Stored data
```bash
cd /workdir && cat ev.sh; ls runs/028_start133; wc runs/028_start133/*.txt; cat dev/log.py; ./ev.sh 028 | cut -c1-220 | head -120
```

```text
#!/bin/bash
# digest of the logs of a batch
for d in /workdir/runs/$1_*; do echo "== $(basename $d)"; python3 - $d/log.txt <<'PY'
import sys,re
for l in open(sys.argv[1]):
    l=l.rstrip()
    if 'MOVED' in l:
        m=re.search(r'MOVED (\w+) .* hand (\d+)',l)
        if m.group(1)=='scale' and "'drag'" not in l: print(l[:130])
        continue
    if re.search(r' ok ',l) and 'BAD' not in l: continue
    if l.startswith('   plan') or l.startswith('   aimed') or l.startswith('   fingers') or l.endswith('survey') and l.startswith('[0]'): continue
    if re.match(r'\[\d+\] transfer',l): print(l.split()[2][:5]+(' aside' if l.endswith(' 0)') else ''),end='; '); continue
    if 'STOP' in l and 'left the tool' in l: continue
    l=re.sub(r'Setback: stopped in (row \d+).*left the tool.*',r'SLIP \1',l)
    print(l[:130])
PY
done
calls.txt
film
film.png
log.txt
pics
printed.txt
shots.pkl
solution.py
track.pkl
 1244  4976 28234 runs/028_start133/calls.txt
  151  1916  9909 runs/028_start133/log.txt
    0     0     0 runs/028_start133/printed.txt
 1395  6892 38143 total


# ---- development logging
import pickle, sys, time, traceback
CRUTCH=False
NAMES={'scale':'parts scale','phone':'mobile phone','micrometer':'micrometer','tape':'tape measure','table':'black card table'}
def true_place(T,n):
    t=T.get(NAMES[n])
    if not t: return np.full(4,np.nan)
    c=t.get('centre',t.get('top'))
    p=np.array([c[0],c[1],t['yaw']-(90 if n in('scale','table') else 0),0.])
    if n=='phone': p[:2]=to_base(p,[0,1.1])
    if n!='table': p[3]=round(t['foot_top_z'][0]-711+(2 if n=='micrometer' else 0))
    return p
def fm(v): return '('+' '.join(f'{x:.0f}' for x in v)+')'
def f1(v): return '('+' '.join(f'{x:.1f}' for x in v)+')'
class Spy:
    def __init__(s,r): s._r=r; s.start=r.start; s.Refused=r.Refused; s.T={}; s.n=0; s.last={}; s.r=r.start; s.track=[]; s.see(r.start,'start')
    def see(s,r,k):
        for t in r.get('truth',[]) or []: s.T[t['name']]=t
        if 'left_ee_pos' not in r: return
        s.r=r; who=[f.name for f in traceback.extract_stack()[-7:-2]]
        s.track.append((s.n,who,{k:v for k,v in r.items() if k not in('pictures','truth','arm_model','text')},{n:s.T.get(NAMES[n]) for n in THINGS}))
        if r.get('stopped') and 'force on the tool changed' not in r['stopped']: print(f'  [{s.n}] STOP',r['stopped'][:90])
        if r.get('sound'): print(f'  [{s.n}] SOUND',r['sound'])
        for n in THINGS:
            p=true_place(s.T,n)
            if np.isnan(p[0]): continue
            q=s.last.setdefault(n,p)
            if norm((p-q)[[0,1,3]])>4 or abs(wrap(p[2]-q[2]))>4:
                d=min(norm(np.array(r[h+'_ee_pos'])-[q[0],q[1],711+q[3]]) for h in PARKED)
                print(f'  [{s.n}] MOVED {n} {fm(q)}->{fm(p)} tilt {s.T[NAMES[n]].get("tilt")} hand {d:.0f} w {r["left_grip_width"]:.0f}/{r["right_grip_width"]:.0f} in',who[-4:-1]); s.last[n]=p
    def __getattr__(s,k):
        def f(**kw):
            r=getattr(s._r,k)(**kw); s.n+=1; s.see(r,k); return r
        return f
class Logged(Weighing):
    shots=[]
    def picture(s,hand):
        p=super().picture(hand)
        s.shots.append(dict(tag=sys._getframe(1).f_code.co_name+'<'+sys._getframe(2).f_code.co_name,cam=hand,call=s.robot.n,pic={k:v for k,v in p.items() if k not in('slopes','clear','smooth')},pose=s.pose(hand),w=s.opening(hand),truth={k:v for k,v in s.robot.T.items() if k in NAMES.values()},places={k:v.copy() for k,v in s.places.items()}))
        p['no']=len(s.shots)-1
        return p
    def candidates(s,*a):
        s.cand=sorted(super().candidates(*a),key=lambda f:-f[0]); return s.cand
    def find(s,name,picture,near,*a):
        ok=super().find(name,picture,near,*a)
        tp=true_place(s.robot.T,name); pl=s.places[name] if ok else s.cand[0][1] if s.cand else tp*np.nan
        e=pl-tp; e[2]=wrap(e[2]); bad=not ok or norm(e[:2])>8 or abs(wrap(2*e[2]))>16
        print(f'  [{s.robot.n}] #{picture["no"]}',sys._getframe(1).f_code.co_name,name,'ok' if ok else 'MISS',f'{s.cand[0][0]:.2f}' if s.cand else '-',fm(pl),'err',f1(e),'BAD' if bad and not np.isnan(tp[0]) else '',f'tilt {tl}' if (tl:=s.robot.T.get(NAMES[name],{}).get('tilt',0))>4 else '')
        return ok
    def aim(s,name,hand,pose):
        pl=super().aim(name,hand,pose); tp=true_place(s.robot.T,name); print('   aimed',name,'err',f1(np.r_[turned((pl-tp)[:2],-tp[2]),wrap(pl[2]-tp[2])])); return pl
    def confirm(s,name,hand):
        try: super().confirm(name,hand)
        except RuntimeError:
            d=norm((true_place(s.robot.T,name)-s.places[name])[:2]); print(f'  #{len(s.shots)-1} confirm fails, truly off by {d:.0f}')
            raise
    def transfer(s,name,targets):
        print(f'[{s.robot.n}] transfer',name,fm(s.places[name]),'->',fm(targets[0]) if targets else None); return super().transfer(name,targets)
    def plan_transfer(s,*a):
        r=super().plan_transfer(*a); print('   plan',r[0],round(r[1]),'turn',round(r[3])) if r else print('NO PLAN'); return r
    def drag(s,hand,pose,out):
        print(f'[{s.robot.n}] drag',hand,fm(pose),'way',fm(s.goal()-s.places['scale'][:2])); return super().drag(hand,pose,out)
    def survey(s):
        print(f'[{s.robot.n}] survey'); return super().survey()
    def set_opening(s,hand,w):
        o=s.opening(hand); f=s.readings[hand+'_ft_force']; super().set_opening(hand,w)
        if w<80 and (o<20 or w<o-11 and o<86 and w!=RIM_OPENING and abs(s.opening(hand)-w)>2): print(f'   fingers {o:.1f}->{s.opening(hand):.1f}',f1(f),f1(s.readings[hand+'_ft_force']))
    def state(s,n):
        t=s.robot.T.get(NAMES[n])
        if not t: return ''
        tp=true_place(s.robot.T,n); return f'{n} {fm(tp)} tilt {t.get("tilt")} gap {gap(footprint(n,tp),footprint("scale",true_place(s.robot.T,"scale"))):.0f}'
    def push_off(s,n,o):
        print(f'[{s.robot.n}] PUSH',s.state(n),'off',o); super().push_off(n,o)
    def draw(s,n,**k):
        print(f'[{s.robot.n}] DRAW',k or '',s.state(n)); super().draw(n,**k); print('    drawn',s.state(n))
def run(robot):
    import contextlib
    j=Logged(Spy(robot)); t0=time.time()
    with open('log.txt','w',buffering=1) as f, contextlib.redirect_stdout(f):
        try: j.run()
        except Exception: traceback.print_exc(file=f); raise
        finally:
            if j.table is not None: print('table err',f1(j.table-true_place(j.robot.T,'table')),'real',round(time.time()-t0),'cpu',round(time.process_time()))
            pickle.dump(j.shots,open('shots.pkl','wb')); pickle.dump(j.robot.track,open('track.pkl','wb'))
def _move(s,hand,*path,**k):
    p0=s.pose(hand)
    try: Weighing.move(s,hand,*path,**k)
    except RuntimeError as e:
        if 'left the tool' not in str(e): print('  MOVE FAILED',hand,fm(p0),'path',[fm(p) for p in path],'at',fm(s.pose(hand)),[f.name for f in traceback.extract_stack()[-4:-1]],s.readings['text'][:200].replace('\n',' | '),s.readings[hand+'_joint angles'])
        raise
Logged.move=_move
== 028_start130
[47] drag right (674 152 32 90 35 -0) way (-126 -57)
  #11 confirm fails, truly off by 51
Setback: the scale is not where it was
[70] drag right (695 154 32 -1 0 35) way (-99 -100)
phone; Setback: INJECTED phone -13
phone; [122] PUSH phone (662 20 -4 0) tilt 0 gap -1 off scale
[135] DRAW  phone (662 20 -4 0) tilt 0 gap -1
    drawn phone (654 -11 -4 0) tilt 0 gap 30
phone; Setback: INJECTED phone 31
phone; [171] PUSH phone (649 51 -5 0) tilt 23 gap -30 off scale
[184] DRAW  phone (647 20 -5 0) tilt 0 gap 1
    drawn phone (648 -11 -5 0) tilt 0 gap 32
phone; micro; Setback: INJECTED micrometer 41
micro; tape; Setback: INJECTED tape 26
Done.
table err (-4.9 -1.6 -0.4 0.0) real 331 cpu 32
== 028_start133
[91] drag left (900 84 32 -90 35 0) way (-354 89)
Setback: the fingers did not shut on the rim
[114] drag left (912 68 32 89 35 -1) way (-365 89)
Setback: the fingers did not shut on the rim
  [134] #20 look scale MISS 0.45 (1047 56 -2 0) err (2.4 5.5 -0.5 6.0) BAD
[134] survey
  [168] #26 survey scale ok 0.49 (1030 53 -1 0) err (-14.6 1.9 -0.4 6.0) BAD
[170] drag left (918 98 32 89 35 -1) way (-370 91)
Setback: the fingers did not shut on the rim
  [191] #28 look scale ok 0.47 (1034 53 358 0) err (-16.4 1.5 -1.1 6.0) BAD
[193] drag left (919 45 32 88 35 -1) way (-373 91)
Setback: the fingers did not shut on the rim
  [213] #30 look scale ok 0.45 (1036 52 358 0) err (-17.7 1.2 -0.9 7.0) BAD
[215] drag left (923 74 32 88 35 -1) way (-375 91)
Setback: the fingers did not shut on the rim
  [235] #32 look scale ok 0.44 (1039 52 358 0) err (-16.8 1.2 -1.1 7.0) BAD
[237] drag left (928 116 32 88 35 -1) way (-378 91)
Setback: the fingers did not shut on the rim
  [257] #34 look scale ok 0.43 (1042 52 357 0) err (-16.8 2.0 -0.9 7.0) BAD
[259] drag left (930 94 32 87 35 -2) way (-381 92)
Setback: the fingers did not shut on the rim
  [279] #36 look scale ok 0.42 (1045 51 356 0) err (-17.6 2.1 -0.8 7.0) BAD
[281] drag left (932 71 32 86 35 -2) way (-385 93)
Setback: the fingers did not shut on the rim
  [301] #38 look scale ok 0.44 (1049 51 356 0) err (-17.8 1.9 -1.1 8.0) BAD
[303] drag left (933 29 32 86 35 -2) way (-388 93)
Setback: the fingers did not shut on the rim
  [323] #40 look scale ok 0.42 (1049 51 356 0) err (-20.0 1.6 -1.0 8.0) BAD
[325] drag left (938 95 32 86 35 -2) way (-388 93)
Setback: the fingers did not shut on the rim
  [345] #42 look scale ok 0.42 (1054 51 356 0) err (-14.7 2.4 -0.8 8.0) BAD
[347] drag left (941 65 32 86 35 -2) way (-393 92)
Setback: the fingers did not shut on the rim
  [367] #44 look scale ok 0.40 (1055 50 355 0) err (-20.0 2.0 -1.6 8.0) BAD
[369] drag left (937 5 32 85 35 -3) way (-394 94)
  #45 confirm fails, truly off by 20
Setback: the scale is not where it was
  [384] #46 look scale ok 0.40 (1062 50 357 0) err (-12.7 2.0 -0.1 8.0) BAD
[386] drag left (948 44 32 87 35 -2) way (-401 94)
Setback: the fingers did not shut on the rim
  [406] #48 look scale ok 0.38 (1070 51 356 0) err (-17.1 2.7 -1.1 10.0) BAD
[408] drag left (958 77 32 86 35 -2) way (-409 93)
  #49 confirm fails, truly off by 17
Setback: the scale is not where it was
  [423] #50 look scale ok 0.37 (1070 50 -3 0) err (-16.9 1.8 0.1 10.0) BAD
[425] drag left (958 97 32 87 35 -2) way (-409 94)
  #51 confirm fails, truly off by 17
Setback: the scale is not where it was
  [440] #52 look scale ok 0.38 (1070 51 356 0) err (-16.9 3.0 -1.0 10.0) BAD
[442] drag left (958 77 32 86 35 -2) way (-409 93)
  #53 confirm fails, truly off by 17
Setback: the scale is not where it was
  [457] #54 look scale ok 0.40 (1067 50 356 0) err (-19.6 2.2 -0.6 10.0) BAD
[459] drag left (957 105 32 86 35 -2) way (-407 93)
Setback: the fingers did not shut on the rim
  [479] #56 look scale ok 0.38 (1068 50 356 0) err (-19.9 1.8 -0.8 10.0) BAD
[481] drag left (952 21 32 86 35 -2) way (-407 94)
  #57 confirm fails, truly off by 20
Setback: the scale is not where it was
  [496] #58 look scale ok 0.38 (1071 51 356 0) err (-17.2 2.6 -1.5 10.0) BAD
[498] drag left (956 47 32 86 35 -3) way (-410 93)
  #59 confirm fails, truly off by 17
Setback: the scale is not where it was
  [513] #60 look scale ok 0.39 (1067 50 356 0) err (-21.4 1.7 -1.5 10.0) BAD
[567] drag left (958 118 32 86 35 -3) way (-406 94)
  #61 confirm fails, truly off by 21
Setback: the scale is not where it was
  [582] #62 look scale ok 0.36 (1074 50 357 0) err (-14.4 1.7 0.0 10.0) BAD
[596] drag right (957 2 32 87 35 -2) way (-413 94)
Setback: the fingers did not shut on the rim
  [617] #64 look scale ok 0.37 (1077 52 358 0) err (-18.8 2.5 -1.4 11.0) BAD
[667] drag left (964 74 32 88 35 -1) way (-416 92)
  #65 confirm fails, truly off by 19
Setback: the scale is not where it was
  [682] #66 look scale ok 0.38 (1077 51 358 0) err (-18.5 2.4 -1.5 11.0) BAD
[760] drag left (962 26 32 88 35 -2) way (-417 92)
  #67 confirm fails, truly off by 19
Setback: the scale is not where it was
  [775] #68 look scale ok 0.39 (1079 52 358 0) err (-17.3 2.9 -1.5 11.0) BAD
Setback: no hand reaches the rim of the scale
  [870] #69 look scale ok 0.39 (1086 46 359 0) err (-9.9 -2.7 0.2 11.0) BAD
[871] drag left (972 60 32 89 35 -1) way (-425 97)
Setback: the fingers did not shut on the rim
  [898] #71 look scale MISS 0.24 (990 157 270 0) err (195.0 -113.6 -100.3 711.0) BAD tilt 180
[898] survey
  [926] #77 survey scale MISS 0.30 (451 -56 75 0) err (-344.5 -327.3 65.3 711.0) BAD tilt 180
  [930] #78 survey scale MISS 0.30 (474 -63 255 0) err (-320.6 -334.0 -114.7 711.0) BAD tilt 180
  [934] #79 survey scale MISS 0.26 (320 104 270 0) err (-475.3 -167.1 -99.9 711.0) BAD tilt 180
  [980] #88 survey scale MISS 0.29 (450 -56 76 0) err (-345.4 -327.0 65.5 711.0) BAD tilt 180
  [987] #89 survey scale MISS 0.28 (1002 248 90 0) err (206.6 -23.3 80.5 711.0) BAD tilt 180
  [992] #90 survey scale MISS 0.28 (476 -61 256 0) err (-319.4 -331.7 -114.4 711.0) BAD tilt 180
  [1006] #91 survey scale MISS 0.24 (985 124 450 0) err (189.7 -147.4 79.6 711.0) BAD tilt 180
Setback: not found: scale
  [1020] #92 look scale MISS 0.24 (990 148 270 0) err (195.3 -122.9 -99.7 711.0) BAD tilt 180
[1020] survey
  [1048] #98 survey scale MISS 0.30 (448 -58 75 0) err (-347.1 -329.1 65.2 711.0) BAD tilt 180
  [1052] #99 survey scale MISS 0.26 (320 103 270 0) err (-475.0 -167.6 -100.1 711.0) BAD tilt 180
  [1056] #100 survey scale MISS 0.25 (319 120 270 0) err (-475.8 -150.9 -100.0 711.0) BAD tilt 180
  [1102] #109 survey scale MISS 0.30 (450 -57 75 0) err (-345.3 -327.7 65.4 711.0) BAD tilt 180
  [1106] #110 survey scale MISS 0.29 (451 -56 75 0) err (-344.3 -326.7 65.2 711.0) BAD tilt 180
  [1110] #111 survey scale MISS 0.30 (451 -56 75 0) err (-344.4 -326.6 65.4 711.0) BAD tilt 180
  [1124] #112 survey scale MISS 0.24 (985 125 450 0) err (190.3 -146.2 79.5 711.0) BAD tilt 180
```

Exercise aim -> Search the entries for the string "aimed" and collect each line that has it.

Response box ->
    if l.startswith('   plan') or l.startswith('   aimed') or l.startswith('   fingers') or l.endswith('survey') and l.startswith('[0]'): continue
        pl=super().aim(name,hand,pose); tp=true_place(s.robot.T,name); print('   aimed',name,'err',f1(np.r_[turned((pl-tp)[:2],-tp[2]),wrap(pl[2]-tp[2])])); return pl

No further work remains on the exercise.